El vicio del poder o la farsa de la democracia
Siempre he envidiado de los creadores norteamericanos, y muy especialmente de los audiovisuales, su capacidad crítica con el sistema. A diferencia de nosotros, y hablo muy en particular de los españoles, que solemos hablar en voz baja de todo aquello que nos escuece, los estadounidenses nos han dado frecuentes y brillantes ejemplos de obras cinematográficas en las que dejan desnudo al emperador y muestran al mundo, no sé si con un cierto cinismo, las miserias de su realidad política. Vice, titulada aquí de manera muy facilona El vicio del poder, estrenada la semana pasada, es el más reciente ejemplo de cómo en la pantalla podemos ver las cloacas del régimen, esas que nuestro país solo adivinamos a través del espectáculo limitado que generan ciertos medios de comunicación y alguna tertulia televisiva. Solo recuerdo dos recientes títulos españoles que han intentado emular este tipo de cine político, al estilo del Oliver Stone de sus mejores tiempos. Me refiero a El hombre de las mil caras (Alberto Rodríguez, 2016) y a la más reciente El reino (Rodrigo Sorogoyen, 2018).

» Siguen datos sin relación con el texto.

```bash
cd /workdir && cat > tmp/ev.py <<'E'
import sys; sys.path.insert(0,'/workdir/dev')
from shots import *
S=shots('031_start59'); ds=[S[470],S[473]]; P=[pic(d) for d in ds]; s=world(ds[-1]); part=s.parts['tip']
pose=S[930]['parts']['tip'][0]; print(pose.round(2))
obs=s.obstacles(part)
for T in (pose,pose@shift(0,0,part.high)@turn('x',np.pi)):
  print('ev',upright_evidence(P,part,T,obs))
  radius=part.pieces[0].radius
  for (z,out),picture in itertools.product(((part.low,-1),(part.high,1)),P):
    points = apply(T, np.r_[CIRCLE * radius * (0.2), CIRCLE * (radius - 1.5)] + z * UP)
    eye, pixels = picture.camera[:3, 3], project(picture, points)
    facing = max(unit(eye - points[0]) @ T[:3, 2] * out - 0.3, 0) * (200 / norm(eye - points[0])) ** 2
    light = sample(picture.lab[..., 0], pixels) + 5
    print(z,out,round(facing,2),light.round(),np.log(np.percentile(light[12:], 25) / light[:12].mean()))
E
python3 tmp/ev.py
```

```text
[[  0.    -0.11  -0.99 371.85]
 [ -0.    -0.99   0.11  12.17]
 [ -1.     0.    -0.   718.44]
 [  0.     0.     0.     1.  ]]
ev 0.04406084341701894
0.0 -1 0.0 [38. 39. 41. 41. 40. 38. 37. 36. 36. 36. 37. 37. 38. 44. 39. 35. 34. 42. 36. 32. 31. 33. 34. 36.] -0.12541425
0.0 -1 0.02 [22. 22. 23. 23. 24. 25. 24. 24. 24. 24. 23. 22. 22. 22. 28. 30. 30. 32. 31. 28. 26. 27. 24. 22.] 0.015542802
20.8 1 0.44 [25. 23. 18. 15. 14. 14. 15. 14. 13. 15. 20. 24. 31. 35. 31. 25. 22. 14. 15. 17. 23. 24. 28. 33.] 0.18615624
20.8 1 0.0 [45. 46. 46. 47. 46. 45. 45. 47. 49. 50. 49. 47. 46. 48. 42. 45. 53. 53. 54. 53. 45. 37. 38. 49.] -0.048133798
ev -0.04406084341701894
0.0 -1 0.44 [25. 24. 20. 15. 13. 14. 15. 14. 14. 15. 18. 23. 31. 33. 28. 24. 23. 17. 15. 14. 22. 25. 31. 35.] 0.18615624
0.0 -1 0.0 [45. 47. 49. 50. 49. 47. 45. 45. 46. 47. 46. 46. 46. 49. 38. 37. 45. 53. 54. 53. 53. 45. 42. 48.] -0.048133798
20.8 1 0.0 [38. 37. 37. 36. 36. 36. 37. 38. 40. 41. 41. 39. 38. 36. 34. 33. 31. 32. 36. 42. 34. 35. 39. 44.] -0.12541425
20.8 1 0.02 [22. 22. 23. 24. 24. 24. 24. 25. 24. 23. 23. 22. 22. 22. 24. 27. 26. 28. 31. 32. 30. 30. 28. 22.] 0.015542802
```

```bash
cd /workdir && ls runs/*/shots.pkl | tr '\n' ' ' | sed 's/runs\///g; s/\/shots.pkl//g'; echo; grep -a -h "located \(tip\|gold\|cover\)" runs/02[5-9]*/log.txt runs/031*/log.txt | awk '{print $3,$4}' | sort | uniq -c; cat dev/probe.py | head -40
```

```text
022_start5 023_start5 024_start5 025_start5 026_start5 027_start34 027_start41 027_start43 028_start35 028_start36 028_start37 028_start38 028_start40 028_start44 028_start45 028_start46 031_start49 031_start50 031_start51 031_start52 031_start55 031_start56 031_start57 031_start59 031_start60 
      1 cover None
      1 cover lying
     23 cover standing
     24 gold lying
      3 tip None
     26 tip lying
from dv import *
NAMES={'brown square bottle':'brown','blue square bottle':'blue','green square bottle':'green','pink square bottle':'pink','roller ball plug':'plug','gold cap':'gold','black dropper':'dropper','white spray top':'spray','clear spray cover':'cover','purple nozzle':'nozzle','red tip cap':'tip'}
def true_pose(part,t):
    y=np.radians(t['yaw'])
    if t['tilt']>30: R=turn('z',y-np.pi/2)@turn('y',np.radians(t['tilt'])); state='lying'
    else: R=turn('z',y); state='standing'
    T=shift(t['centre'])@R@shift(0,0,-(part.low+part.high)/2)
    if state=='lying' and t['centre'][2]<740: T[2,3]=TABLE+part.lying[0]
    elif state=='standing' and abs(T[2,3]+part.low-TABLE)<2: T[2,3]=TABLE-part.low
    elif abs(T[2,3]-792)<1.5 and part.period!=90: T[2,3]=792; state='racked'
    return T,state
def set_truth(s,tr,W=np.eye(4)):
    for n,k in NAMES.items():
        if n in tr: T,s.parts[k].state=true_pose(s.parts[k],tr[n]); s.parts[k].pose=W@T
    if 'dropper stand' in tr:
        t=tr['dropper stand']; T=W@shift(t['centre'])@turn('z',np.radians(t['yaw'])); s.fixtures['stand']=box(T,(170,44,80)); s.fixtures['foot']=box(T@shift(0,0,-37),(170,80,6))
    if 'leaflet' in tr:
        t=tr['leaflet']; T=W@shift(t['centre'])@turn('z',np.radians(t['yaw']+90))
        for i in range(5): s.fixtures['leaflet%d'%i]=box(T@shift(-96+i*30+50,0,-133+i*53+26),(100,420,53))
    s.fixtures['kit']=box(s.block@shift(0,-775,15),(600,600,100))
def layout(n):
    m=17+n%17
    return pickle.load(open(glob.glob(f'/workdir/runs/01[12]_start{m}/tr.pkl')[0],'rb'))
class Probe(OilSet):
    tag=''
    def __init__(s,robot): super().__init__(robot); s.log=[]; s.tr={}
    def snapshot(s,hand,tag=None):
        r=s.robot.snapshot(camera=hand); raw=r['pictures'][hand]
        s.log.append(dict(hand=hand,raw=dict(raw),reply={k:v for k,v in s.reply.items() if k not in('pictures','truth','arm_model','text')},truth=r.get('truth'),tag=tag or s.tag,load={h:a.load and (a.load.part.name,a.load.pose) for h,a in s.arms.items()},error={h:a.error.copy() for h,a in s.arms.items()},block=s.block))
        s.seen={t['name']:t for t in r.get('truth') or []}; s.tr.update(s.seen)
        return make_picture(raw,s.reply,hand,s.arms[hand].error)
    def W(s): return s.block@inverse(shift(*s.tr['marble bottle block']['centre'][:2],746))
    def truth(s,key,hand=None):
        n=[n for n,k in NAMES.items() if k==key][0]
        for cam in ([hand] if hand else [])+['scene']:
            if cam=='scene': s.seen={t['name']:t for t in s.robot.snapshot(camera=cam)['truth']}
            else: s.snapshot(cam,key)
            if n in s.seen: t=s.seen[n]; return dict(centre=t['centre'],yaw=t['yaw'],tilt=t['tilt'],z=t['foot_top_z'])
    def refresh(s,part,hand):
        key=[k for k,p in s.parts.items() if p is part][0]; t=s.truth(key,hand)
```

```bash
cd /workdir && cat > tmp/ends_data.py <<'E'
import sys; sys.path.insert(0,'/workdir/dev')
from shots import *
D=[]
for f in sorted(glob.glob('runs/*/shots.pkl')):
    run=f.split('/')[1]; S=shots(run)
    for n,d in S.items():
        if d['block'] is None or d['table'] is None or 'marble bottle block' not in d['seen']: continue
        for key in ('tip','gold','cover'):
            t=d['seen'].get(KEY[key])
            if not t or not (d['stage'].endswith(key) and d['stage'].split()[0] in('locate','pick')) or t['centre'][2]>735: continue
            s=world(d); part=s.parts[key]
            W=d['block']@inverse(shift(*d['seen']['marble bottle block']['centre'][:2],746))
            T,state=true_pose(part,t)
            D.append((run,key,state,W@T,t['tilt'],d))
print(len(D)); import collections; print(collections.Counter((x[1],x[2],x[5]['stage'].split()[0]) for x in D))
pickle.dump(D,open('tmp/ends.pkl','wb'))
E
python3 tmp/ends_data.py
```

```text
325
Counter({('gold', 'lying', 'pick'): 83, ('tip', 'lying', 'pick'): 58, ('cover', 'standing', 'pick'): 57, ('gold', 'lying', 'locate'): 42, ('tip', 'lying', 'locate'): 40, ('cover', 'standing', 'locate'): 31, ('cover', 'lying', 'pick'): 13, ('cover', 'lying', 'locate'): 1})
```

Vice no es solo el retrato trepidante de una figura política aparentemente mediocre y que en la práctica manejó más hilos de lo que suponíamos, sino que se convierte en todo una escenificación, en ocasiones cercana a la farsa, sobre cómo funciona el poder en sociedades que, me temo, solo son aparentemente democráticas. Adam McKay, guionista y director de esta película que seguraremente acaparará muchos premios de la temporada, nos sumerge, con un ritmo frenético, en una espiral de acontecimientos en la que con precisión se va entrelazando lo privado y lo público, lo vivido y lo representado, lo recreado y lo documental. Como si asistiéramos a una especie de reality que nos permite descubrir las entrañas de la casa pública, y con golpes de efecto contundentes como el falso final que hace que despertemos a mitad de la representación, la película nos desvela la figura de Dick Cheney, vicepresidente norteamericano con George Bush, y con él, las enredaderas del poder que, por supuesto, y por si alguien a estas alturas tenía alguna duda, es cosa de hombres. Porque una de las cosas que bien muestra esta historia es cómo el poder acaba siendo una sucesión de pactos, explícitos e implícitos, entre varones, por más que, como sucede en el caso de Cheney, haya mujeres en papeles secundarios y decisivos. No cabe duda de que Lynn Cheney, la esposa a la que desde un primer momento vemos como principal artífice de lo que llegaría a ser su marido, merecería ella sola un biopic. La actriz Amy Adams la encarna sin estridencias y con unas miradas que hablan por sí solas, con esos silencios que solo las primeras damas son capaces de convertir en rotundo discurso.
La película de McKay es, insisto, todo un espectáculo, a veces incluso desmesurado. El ritmo narrativo, los saltos temporales, el juego con imágenes reales, la música, las interpretaciones que en muchos casos están al límite del guiñol, consiguen que el espectador sea incapaz de parpadear y reciba la sucesión de golpes como si fuera las caricias de una comedia. Sin duda, Christian Bale, que me imagino que arrasará con casi todos los premios del año, juega un papel clave en la credibilidad de una historia que ya quisieran haber imaginado los creadores de House of cards. Con esa capacidad tan extrema que tienen los actores norteamericanos para las transformaciones corporales, Bale consigue el milagro no solo de hacernos creer que es físicamente Cheney sino que también acierta al aportar los matices que habitan debajo de la máscara. Un acierto que, en mayor o menor medida, es compartido por un reparto lleno de actores que interpretan a esos hombres que se reparten el pastel.
Vice, que por supuesto habla de los vicios del poder, de la ambición, del carácter reaccionario de buena parte de la sociedad norteamericana, nos ofrece además una serie de claves despiadadas para entender el mundo que estamos viviendo. Un mundo en el que, sin estar declarada, existe una guerra con muchos frentes, provocada, entre otras cosas, por maquinarias de poder en las que no ha dejado de jugarse con el miedo y la inseguridad de los dominados. De esta manera, la que podría ser una farsa se convierte en casi una auténtica película de terror. El que provoca saber que estamos en manos de quienes de manera cínica e interesada dicen defender la democracia cuando solo están defendiendo su ombligo.